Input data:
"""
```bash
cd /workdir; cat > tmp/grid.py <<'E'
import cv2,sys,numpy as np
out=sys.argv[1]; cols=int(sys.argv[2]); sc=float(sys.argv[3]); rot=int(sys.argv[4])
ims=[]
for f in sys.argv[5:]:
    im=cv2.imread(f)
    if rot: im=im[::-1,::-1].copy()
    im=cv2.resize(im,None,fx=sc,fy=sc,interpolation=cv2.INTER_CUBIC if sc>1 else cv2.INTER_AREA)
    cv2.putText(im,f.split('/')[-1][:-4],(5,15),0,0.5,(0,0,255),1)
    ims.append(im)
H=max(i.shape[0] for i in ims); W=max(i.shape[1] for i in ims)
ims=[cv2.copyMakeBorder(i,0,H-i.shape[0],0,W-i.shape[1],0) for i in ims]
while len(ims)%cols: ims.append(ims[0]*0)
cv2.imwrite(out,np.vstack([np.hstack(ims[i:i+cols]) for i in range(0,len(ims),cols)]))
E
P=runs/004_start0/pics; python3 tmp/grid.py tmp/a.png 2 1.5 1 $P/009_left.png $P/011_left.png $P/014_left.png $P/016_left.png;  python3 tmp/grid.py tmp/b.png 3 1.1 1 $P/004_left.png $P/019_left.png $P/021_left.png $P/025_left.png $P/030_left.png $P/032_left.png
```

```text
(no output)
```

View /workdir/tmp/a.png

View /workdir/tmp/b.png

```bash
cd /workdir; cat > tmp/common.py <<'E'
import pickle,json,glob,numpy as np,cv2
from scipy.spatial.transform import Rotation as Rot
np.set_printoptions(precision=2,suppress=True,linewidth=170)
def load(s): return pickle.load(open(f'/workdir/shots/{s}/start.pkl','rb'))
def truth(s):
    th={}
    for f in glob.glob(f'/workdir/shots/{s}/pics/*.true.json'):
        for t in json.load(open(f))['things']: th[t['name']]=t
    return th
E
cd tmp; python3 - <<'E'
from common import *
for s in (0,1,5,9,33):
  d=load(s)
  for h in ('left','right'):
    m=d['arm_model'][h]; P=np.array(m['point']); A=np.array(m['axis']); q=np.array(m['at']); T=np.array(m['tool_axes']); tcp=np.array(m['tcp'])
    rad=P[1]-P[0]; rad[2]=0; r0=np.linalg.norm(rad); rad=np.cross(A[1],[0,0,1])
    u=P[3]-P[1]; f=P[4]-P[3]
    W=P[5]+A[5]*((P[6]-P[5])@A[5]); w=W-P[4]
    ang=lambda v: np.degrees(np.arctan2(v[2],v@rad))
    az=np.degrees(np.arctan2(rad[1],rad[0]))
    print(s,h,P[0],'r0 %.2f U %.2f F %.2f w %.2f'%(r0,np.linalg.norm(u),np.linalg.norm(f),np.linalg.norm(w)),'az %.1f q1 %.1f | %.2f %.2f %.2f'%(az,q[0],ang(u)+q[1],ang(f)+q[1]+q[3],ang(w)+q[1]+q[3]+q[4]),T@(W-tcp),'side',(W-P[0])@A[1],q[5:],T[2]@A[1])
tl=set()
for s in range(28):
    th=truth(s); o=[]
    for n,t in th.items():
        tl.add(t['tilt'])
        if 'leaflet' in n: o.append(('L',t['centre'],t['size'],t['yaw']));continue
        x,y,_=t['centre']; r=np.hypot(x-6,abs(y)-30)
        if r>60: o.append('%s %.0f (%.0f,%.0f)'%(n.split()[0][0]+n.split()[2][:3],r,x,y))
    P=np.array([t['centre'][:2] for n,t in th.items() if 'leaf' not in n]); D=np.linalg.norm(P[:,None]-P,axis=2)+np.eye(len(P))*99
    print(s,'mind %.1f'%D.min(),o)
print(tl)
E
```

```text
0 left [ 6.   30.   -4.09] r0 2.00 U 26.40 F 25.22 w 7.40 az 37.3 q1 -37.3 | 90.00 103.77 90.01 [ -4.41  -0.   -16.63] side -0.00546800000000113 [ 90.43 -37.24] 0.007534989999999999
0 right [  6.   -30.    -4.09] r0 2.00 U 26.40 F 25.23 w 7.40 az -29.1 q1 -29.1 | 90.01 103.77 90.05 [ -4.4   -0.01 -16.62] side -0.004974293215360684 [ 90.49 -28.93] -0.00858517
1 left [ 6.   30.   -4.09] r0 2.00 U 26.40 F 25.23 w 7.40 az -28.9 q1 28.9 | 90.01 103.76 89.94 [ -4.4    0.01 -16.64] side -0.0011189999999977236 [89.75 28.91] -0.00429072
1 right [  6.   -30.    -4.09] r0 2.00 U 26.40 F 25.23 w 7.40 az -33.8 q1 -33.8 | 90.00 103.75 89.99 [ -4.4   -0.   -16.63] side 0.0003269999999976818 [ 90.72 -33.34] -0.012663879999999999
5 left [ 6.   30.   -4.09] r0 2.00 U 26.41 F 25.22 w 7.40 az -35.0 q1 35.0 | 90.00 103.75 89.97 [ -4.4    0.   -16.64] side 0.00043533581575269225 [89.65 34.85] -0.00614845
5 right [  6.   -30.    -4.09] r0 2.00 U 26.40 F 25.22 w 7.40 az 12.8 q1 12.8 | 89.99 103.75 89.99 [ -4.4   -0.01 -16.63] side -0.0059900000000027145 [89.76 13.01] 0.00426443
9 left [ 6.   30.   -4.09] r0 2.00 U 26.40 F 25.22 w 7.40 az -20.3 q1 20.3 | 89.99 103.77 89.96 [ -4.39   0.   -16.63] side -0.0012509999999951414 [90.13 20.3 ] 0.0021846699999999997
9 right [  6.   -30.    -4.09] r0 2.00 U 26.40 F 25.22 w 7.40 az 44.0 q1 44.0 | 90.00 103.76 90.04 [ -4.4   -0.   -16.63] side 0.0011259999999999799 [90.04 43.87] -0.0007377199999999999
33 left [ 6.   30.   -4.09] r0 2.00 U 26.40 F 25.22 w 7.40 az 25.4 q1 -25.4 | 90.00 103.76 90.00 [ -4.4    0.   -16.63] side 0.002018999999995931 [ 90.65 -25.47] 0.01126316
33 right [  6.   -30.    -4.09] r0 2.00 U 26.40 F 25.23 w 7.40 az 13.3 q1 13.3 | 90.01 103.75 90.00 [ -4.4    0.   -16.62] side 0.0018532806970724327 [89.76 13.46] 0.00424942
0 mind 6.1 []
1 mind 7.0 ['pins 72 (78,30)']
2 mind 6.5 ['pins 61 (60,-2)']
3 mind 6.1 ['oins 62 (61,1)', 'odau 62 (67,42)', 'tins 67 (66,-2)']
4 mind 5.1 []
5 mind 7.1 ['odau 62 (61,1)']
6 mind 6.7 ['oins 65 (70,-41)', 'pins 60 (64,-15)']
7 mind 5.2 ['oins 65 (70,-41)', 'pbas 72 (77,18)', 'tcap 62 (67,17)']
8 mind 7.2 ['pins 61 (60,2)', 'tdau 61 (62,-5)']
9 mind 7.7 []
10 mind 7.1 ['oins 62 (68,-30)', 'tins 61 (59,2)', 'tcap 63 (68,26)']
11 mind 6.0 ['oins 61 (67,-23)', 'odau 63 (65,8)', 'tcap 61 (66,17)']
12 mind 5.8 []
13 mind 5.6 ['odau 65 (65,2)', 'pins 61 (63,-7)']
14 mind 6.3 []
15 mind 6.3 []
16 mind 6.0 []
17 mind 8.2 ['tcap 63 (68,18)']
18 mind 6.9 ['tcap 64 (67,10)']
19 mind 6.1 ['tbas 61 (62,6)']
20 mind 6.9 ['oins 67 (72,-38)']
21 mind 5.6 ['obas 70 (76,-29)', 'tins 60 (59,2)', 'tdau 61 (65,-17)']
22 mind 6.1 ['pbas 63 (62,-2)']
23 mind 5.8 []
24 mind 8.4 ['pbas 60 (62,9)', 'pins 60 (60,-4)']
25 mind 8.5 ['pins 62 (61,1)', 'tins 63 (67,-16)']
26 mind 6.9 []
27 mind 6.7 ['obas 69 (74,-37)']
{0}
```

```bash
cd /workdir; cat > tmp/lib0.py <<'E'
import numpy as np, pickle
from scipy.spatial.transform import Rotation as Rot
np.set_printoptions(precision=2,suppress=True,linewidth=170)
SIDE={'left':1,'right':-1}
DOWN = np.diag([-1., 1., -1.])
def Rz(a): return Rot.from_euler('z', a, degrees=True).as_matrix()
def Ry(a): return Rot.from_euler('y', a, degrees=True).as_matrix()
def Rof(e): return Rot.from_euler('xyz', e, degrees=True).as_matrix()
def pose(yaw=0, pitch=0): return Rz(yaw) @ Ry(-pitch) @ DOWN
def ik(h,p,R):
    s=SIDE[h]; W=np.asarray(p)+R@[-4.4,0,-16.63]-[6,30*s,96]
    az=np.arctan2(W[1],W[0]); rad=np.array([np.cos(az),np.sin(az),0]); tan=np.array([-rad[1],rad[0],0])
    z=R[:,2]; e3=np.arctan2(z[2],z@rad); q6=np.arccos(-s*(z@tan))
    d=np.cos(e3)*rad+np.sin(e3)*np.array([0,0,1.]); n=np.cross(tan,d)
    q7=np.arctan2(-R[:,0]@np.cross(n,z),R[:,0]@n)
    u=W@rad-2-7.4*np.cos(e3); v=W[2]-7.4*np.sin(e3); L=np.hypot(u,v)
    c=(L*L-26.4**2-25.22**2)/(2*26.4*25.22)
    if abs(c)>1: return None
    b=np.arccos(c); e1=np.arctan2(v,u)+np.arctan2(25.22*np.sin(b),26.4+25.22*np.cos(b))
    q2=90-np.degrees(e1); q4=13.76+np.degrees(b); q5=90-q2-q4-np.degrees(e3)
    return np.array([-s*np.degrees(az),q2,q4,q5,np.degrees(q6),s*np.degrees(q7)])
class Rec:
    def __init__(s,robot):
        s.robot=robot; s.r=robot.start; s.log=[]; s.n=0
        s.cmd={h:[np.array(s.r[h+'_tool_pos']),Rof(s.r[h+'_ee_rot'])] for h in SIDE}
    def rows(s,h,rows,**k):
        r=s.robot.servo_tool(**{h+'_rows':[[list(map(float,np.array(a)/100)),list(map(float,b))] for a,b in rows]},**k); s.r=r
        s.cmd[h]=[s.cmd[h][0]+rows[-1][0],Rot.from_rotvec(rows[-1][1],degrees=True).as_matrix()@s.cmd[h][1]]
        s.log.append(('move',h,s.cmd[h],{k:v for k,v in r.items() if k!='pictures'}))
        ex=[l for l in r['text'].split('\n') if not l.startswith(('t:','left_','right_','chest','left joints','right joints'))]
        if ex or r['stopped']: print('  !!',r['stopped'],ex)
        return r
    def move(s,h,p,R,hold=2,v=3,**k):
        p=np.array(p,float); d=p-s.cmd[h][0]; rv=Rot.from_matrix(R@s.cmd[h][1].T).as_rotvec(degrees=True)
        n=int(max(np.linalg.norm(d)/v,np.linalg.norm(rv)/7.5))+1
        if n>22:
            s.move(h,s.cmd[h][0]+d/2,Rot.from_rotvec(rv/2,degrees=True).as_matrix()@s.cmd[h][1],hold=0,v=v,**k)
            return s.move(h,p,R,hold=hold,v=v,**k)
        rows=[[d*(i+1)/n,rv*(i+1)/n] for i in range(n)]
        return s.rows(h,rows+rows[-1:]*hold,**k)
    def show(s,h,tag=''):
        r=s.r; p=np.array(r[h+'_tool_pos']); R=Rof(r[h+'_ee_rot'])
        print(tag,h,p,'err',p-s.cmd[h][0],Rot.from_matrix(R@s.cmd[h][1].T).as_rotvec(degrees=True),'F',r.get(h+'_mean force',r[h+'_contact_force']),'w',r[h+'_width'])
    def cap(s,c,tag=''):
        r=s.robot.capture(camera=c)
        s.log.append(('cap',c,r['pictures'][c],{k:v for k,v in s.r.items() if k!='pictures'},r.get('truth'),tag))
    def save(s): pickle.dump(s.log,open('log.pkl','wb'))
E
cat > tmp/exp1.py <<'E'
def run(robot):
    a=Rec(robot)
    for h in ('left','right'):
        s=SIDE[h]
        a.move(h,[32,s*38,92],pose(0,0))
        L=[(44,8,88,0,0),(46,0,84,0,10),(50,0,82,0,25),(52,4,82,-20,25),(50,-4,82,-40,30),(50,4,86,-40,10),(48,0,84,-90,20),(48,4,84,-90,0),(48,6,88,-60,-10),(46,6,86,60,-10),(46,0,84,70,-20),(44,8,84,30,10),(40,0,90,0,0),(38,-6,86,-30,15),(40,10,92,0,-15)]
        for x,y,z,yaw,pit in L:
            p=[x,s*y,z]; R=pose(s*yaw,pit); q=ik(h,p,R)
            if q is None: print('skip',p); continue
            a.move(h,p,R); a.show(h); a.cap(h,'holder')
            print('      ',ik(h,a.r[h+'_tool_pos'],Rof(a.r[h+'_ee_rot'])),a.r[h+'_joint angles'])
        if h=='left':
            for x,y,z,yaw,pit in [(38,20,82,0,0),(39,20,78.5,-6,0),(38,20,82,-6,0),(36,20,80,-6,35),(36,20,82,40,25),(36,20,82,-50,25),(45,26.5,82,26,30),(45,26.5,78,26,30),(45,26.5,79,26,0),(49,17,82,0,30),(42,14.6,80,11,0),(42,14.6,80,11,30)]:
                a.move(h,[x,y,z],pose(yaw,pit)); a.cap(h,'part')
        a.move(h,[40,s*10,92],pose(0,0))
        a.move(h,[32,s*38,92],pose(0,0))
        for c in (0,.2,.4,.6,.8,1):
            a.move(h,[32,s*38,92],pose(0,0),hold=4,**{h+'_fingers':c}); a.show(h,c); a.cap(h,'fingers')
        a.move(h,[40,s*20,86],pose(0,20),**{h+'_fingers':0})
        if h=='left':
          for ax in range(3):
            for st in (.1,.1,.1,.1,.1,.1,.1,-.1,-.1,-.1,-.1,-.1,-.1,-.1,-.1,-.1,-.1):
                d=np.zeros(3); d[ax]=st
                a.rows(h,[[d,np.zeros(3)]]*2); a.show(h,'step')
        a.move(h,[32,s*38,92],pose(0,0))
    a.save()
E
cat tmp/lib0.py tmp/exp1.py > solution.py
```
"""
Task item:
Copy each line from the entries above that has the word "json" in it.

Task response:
import pickle,json,glob,numpy as np,cv2
    for f in glob.glob(f'/workdir/shots/{s}/pics/*.true.json'):
        for t in json.load(open(f))['things']: th[t['name']]=t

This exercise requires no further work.